Let’s differentiate between a first interview and a callback interview. If you’re at the initial interview stage, your perceived intelligence does matter. However, the screening mechanism here is your grades, not how smart you appear to be in an interview. Once you’ve reached the callback stage, you’ve already passed the “smart” test – otherwise you wouldn’t have gotten a callback. Now your task isn’t to appear smart, it’s to appear personable.
What Are Law Firms Really Looking For?
Basically, law firms are looking for someone they’d like to date, but can still take home to Mother. As an interviewee, you want to present yourself as solid and hard-working, easy to get along with, calm under pressure, and slightly, but not overly, interesting.
How do you do this?
The Most Important Section of Your Résumé
Well, it starts with your résumé. Without question, the most important section of your résumé from the interviewer’s standpoint is the final one — your outside interests. Having conducted tons of interviews with law students, I can tell you there’s nothing better than getting a résumé with a couple of interesting hobbies or travel experiences on it.
Consider the Interviewer’s Perspective
To understand why, you have to understand how the interview process works, from the inside.
To you, this interview is the most important part of your day, probably of your week. To me, the interviewer, it’s an extra thirty minutes of work that I can’t bill to anyone. It’s a hassle, and I’ve generally been guilted into it by one of the firm’s recruiters. Although someone sent me your résumé earlier, I probably haven’t looked at it. If I did look at it, it was for a couple of minutes while eating lunch or making coffee. In any case, my eyes glazed over when I read about your law school note and your undergraduate thesis project. I’m sure they’re great, but frankly I’d rather gash my eyes out than talk about them in any detail. Just as I’m starting to despair, however, I see the last line.
You’re interested in mountaineering, making cheese, and you speak Swahili?
Awesome! My day just got a lot better. I’ve got guaranteed topics of conversation that can easily fill the interview, and I might even learn something.

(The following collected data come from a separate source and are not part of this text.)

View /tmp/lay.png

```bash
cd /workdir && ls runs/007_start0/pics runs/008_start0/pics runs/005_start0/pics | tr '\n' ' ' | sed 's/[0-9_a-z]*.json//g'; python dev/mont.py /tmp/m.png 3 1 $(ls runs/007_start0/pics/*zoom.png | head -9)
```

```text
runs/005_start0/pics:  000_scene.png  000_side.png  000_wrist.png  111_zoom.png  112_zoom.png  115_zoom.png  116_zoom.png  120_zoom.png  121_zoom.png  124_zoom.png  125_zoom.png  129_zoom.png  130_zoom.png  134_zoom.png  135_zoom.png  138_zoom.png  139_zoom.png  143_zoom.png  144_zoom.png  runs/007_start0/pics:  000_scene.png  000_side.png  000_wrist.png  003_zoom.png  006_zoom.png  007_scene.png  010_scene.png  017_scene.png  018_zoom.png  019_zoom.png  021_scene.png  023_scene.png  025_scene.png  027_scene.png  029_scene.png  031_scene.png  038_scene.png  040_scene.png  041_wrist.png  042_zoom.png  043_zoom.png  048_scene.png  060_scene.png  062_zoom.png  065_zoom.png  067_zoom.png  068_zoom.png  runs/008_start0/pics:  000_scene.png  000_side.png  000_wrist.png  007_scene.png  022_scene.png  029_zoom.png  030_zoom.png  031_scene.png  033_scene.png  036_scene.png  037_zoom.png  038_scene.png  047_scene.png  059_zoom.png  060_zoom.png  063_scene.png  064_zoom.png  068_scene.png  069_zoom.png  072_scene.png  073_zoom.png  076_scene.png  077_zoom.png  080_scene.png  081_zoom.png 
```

Definitely include a section of personal interests on your résumé, and be prepared to talk about whatever you list.
(Nothing is more annoying than asking someone who listed “cooking” as an interest what he likes to make, and having him respond that he doesn’t really cook but he’d like to learn. Hello? That was a softball question. You’re the one who put it on your résumé!)
What If My Hobbies are Boring?
If your only hobby is reading, well, you need to acquire some other hobbies. Or you need to get specific. You don’t just like to read, you like to read books about Renaissance History.
Great! I might not care about Renaissance History, but at least it gives us something to talk about.
The point of this section is to start a conversation and spice things up a bit, so we don’t have to spend half an hour discussing which law school classes you like best.
The Bottom Line
Give the interviewer something to work with, and things will go a lot more smoothly!
Master OCI and Get the Job You Want
Read on to get the information you need to get the summer associate position you want:
- Get The Inside Scoop on Law Firm Summer Associate Programs
- What is OCI? The Basics
- Get OCI Interview Tips
Return to Summer Jobs 101.
Have specific questions on law firm interviews? Leave them in the comments!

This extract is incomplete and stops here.